Illinois 2018 General Election Review

By Stephen S. Morrill, Principal of Morrill & Fiedler LLC (M&F)

The 2018 Illinois General Election was held earlier this month on Tuesday, November 6.  The anticipated “blue wave,” while not as impactful as originally predicted (at least in the U.S. Senate), still had a significant effect in Chicago, Cook County, and the surrounding Chicagoland suburban areas.  Voter turnout in Chicago and Cook County exceeded 55% of registered voters, and exit polls showed voters between the ages of 18-25 were the largest group of voters in Chicago and its surrounding suburbs – a first for a historically low-turnout population.  As in the 2018 primary election, DuPage County (and many other collar counties), saw a substantial increase in Democratic voter turnout.  This led to many Illinois GOP incumbents losing their re-election battles, while allowing the Democrats to sweep all statewide constitutional offices and increase their majorities in the Illinois House and Senate.

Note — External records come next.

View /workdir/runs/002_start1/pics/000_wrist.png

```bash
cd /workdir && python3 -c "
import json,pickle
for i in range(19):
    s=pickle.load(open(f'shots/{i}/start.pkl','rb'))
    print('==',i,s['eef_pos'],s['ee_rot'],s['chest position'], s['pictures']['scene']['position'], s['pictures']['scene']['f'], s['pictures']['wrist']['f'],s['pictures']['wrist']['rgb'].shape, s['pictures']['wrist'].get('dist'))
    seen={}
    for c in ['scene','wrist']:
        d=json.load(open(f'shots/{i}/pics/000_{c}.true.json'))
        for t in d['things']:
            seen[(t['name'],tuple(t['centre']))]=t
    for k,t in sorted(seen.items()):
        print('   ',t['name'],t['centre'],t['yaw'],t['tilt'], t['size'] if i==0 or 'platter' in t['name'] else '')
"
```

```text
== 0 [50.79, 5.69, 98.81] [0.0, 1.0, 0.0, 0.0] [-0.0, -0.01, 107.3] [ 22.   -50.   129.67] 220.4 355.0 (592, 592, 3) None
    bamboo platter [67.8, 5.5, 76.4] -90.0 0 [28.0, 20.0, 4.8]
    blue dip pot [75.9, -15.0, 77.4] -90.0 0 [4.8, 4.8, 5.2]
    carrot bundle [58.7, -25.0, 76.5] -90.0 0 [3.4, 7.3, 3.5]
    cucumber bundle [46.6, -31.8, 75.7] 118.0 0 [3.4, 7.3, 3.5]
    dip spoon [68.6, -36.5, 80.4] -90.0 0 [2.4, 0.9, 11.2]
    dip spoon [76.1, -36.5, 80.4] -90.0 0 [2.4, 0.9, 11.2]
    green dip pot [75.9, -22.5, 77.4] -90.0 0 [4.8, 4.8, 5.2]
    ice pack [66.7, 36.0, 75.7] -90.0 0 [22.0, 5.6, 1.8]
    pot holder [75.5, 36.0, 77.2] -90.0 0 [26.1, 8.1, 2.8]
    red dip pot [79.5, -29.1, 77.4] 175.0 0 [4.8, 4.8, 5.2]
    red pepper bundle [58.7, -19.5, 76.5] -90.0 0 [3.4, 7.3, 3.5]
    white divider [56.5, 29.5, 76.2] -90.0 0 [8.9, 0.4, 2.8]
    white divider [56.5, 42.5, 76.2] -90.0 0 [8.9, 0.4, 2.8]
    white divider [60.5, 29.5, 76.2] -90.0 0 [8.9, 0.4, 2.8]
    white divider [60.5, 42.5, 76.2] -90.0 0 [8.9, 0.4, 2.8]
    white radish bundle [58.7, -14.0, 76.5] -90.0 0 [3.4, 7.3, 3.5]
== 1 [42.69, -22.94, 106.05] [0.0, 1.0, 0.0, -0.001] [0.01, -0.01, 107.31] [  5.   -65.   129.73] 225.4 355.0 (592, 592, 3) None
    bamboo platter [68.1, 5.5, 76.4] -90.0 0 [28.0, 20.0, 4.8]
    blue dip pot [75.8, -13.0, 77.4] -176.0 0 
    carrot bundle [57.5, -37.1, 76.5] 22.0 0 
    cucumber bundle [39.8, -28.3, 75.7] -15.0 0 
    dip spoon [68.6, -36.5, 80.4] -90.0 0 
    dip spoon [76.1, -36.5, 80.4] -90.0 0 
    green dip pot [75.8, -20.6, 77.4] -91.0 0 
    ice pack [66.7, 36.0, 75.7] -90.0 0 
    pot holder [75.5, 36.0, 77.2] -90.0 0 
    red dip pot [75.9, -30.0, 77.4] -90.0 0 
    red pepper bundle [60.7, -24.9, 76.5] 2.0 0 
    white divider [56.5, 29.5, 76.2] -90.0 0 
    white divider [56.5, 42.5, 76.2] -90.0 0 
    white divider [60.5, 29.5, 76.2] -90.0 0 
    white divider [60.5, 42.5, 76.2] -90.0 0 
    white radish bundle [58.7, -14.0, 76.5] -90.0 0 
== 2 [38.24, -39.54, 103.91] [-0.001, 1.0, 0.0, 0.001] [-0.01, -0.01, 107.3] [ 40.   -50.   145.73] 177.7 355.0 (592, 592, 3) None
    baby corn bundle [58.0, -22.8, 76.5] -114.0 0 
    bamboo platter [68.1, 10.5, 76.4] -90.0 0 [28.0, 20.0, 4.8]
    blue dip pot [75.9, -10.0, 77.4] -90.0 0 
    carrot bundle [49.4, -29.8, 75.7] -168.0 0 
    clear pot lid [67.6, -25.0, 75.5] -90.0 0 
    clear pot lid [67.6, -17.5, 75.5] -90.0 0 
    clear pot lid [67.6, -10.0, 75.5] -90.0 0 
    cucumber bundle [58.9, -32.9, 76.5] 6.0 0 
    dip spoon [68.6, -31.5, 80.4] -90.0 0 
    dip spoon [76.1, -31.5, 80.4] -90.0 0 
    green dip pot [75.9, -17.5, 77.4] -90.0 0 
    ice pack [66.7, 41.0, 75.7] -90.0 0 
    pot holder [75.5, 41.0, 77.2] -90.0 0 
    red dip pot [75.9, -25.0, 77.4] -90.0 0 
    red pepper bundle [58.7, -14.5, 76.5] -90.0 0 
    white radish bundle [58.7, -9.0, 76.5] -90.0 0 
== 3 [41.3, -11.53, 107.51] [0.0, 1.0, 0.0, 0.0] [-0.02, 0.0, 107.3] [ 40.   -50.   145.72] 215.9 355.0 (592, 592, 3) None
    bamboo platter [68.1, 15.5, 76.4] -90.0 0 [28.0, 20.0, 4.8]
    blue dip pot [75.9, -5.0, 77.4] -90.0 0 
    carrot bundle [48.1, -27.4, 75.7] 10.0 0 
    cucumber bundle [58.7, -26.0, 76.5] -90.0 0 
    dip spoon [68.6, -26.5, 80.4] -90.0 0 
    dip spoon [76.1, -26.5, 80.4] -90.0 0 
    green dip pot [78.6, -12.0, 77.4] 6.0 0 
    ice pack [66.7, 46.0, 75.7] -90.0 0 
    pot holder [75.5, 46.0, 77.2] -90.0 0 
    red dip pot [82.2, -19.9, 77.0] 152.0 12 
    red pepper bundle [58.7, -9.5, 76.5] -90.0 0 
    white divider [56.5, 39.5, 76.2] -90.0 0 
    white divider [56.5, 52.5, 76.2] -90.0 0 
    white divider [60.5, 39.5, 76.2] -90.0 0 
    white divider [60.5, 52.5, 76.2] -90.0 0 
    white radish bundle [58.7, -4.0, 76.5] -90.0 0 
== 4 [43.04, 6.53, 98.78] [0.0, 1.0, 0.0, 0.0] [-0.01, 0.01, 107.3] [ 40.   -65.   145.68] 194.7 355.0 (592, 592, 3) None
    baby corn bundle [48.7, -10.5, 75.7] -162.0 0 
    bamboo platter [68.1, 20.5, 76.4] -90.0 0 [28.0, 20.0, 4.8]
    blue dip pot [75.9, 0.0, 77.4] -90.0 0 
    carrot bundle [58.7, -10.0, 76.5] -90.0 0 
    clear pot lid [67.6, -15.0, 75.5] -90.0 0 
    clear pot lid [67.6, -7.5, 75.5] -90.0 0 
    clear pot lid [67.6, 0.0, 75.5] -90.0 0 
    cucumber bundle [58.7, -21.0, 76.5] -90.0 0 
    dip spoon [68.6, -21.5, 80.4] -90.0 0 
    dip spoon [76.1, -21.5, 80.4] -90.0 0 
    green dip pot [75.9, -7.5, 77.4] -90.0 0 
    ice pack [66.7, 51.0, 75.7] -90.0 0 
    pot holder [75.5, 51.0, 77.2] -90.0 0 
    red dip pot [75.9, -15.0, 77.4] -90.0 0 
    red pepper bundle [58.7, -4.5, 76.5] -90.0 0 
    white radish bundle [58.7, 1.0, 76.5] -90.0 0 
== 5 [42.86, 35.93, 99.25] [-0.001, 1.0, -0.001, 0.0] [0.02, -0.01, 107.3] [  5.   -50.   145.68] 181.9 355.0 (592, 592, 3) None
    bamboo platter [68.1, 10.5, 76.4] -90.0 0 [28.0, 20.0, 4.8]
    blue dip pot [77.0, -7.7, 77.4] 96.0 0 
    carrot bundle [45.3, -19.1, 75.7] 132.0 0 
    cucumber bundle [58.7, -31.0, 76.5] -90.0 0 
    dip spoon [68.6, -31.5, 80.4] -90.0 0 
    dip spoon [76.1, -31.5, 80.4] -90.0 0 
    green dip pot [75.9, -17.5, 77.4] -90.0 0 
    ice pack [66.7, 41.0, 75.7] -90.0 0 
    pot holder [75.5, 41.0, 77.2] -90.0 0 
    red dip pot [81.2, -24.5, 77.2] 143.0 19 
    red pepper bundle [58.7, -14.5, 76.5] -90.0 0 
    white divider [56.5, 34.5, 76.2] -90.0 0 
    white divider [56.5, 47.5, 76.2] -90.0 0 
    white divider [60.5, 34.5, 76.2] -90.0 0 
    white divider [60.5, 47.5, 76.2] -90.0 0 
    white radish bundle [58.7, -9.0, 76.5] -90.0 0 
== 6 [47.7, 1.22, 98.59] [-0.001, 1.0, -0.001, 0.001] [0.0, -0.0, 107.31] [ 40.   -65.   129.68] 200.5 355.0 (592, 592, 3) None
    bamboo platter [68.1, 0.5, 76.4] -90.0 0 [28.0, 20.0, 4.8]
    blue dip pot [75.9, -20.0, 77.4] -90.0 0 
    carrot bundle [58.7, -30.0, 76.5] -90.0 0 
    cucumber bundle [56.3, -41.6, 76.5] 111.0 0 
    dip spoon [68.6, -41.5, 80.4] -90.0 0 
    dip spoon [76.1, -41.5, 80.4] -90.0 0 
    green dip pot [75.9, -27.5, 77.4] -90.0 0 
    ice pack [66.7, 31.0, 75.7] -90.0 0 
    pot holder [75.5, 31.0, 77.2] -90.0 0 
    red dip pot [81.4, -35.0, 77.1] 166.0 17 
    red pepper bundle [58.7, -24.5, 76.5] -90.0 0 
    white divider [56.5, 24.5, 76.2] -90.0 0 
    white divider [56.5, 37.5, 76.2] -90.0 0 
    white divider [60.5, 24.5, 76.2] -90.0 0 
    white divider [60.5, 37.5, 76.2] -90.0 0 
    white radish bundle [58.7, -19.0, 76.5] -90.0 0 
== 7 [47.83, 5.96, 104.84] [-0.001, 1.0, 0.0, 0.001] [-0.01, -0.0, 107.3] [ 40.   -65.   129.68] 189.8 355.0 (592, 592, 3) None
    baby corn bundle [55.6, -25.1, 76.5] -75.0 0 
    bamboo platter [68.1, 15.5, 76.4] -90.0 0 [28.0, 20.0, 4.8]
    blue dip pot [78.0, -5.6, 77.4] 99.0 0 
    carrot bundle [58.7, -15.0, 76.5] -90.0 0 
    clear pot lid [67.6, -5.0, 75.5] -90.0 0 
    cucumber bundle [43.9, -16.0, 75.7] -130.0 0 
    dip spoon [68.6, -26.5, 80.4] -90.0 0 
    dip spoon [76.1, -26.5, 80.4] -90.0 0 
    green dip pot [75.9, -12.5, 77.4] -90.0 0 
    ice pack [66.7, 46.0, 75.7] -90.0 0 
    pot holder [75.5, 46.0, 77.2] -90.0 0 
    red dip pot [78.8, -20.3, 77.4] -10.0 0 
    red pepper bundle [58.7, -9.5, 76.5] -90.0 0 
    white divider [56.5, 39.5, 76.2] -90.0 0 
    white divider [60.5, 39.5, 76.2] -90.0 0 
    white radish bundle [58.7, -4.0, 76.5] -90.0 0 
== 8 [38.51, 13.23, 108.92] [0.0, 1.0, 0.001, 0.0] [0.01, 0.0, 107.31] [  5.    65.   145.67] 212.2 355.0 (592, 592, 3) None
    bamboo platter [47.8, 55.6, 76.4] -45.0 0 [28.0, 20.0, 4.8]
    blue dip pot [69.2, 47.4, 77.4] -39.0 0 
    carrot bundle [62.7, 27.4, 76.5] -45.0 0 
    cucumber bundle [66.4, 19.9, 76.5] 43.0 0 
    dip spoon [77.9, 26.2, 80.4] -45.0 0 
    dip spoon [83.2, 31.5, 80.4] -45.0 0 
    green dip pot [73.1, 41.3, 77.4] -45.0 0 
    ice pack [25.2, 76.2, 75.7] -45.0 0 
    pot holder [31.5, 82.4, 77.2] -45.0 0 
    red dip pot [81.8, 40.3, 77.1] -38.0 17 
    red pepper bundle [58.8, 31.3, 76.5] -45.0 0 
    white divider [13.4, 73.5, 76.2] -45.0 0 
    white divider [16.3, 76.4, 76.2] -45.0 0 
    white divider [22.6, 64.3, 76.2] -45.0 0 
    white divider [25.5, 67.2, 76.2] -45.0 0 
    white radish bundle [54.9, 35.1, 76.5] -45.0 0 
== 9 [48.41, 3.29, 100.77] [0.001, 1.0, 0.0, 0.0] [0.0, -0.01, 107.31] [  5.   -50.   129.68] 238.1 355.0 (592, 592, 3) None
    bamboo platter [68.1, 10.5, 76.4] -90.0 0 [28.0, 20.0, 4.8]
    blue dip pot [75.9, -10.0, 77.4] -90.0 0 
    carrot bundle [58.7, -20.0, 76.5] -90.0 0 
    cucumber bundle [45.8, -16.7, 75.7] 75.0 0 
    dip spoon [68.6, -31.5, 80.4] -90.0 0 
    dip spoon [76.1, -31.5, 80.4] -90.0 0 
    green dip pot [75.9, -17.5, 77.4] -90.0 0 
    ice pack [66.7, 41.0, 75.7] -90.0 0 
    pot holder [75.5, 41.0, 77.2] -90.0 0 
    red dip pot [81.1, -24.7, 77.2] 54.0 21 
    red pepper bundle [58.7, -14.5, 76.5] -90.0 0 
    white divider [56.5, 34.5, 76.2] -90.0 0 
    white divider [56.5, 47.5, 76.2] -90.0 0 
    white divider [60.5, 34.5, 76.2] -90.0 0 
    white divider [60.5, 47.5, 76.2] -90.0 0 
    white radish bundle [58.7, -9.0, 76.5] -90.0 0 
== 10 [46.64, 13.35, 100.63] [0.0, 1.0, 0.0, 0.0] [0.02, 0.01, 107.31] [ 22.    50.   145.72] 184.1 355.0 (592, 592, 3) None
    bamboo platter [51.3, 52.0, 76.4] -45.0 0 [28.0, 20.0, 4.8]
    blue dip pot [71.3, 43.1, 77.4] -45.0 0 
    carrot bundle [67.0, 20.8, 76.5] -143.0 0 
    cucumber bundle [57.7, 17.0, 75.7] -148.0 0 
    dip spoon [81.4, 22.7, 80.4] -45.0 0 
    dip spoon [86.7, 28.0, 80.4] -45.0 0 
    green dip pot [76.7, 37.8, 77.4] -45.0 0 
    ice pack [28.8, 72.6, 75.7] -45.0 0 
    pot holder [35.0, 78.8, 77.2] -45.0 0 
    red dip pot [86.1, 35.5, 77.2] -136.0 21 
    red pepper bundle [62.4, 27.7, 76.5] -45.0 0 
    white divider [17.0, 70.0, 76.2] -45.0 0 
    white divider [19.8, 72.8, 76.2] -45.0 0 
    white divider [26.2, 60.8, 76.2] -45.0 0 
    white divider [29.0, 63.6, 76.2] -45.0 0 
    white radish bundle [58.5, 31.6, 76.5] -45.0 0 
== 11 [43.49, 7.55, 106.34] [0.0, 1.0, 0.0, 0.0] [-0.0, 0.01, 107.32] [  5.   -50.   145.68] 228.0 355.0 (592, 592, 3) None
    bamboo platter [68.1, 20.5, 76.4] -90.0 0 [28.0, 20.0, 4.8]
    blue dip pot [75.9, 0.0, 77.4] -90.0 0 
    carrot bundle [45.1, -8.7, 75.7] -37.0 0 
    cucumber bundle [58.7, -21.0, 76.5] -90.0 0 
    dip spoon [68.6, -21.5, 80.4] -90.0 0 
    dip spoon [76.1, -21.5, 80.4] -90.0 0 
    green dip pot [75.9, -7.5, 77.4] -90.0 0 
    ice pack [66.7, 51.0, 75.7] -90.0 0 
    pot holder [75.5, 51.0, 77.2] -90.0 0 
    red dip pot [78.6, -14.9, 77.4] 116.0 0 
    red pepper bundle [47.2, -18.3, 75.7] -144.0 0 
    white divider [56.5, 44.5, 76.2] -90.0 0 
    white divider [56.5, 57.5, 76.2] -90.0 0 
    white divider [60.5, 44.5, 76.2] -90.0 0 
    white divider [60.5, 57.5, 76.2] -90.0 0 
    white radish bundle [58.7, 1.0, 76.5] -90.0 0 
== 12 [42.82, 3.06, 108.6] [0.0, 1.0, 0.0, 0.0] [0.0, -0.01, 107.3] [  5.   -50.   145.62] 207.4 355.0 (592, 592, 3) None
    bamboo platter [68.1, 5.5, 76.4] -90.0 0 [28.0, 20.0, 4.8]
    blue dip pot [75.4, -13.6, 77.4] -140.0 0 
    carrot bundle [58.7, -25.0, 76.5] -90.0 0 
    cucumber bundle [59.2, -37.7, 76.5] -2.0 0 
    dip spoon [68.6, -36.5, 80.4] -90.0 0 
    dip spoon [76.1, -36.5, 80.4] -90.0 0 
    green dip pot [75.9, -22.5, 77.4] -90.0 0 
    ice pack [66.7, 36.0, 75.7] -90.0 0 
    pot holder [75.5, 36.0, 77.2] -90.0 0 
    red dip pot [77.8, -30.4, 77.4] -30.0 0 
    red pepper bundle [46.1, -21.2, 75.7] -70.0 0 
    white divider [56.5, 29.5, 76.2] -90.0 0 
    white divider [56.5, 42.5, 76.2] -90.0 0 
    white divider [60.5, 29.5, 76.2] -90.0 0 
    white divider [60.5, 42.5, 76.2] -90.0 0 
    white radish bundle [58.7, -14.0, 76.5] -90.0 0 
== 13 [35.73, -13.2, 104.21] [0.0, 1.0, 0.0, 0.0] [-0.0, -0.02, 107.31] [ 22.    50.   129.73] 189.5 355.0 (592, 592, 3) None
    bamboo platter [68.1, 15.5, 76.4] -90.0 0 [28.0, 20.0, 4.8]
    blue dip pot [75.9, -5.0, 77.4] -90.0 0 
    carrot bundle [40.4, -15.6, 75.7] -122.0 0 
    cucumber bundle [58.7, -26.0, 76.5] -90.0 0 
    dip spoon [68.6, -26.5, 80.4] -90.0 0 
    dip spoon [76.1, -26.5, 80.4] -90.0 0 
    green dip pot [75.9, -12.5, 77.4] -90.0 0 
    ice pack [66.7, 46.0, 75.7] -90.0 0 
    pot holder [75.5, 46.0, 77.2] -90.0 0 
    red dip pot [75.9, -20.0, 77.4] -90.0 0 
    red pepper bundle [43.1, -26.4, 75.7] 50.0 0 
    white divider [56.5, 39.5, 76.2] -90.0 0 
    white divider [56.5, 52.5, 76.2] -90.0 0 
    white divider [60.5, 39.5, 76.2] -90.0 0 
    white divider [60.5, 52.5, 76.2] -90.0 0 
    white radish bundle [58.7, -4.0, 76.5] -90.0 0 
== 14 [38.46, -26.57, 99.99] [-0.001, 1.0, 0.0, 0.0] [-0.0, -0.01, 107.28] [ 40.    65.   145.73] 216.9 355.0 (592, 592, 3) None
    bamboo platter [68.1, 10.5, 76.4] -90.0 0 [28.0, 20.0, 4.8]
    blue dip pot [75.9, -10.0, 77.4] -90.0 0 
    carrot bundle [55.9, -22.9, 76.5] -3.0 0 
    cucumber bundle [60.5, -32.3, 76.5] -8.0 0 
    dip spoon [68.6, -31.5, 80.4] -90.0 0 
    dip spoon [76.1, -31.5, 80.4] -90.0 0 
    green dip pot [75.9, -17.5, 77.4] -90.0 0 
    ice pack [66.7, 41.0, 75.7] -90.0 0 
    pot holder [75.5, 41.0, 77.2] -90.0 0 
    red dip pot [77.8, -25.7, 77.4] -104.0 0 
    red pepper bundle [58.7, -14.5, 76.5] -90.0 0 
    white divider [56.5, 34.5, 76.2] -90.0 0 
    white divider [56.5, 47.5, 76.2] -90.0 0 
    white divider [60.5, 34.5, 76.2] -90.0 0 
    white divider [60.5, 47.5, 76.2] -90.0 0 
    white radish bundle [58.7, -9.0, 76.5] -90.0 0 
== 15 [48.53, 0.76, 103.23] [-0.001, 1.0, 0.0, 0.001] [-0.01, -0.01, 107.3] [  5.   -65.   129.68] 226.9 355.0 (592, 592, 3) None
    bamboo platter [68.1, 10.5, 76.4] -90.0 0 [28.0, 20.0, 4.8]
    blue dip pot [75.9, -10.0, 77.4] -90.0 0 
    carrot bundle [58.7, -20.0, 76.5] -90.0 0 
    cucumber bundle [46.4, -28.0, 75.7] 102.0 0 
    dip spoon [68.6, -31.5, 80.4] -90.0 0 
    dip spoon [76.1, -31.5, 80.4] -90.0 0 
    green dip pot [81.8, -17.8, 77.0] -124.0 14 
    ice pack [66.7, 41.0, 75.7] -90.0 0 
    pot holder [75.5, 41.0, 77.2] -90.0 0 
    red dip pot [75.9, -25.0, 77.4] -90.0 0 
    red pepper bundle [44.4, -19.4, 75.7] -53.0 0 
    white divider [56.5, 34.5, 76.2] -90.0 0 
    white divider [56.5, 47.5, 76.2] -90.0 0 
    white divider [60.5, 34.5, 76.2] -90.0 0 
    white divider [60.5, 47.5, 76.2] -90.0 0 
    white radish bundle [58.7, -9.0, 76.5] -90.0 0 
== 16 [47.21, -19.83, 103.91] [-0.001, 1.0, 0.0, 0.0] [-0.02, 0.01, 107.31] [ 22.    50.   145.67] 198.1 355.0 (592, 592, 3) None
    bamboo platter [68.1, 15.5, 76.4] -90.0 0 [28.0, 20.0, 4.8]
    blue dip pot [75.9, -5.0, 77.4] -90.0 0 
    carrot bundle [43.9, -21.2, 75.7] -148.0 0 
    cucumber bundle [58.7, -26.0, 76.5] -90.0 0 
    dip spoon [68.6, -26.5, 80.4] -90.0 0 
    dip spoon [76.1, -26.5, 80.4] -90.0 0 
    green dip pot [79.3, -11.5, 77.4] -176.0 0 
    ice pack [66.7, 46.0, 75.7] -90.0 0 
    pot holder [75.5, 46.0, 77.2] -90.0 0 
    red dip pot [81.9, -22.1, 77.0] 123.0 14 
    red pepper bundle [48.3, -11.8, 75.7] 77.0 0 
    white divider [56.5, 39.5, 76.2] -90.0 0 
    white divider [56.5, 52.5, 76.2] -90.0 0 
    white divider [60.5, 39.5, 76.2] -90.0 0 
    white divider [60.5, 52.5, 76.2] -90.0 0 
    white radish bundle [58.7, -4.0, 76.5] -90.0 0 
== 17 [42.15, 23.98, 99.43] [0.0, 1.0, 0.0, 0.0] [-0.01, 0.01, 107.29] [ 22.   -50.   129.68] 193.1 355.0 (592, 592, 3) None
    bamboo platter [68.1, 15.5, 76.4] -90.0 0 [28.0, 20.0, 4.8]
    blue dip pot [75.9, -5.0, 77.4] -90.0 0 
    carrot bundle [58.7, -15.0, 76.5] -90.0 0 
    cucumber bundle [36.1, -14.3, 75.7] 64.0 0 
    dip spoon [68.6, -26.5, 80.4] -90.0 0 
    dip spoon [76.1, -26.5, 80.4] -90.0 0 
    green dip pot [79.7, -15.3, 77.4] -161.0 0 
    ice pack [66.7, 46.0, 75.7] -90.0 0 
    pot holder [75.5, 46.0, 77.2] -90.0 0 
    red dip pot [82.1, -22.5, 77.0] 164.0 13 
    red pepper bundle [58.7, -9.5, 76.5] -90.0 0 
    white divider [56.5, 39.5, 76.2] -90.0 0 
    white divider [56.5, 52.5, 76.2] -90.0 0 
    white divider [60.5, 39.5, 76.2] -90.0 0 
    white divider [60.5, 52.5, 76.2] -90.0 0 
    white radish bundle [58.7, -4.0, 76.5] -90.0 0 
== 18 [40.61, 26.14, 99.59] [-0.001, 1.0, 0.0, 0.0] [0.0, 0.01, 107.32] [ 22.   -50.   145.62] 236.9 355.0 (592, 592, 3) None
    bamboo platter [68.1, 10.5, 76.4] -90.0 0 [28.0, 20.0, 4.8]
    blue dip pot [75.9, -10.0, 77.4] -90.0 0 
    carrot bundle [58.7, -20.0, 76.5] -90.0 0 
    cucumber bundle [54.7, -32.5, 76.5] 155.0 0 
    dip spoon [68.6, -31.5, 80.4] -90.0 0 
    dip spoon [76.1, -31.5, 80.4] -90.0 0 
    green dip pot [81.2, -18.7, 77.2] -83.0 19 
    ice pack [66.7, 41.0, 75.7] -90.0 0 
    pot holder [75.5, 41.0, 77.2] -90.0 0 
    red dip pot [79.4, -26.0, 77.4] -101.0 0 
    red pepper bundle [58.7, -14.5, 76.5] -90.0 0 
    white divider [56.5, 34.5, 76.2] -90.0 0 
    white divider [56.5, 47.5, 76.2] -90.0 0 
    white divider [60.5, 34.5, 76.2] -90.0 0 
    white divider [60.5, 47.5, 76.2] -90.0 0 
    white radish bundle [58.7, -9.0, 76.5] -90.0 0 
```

BOMA/Chicago members undoubtedly paid close attention to the 2018 state election, as legislative and regulatory activity profoundly impacts the commercial office industry.  With a host of tax- and energy-related proposals looming, this election produced the General Assembly that will confront a host of issues that may impact how commercial real estate is assessed for property tax purposes, how commercial office buildings shall be required to meet the life safety needs of tenants and the public, and how licensed commercial real estate professionals are best regulated.  With all that in mind, we review for the BOMA/Chicago community the results of the Illinois 2018 general election.

Race for Governor

In one of the most expensive gubernatorial races in U.S. history, Democratic candidate J.B. Pritzker defeated first-term Governor Bruce Rauner 54%-39% to become the next Governor of Illinois.  In the following days, the Governor-elect has named a strongly bipartisan transition team including State Representative and Democratic Party of Illinois Executive Director Christian Mitchell, AFL-CIO President Mike Carrigan, former Republican Governor Jim Edgar, and former Minority Leader Senator Christine Radogno.  Pritzker will be sworn in as the 43rd Governor of Illinois on January 14 of next year.  New leadership in all (or virtually all) executive branch agencies is expected to be appointed in the months to come.

Candidate Sam McCann, a former state Senator running as a member of the new Conservative Party very narrowly failed to reach 5% of the vote, a threshold which would have guaranteed Conservative Party candidates a spot on the ballot in future elections.  Kash Jackson, a Libertarian, received 2.4% of the vote.

Other Statewide Offices

The Attorney General race, widely reported in the weeks leading up to the election to be the closest of all statewide races, saw Senator Kwame Raoul defeat Republican candidate Erika Harold 54%-43%.

Secretary of State Jesse White (D-Chicago) handily won his sixth term as Illinois Secretary of State with 64% of the vote.

Incumbent Comptroller Susana Mendoza received almost 60% of the vote over Republican challenger and former state Representative Darlene Senger.  Shortly after the election, Mendoza announced a highly-anticipated Chicago mayoral candidacy, adding her name to the now 16-candidate race.  Should she fail to be elected as Mayor of Chicago, she will retain her position as State Comptroller; should she win that race, her replacement as Comptroller will be appointed by the Governor.  City of Chicago elections will be held this coming February.

Michael Frerichs was elected to his second term as state Treasurer with 57% of the vote over Republican candidate Jim Dodge (39%) and Libertarian candidate Mike Leheney (3.4%).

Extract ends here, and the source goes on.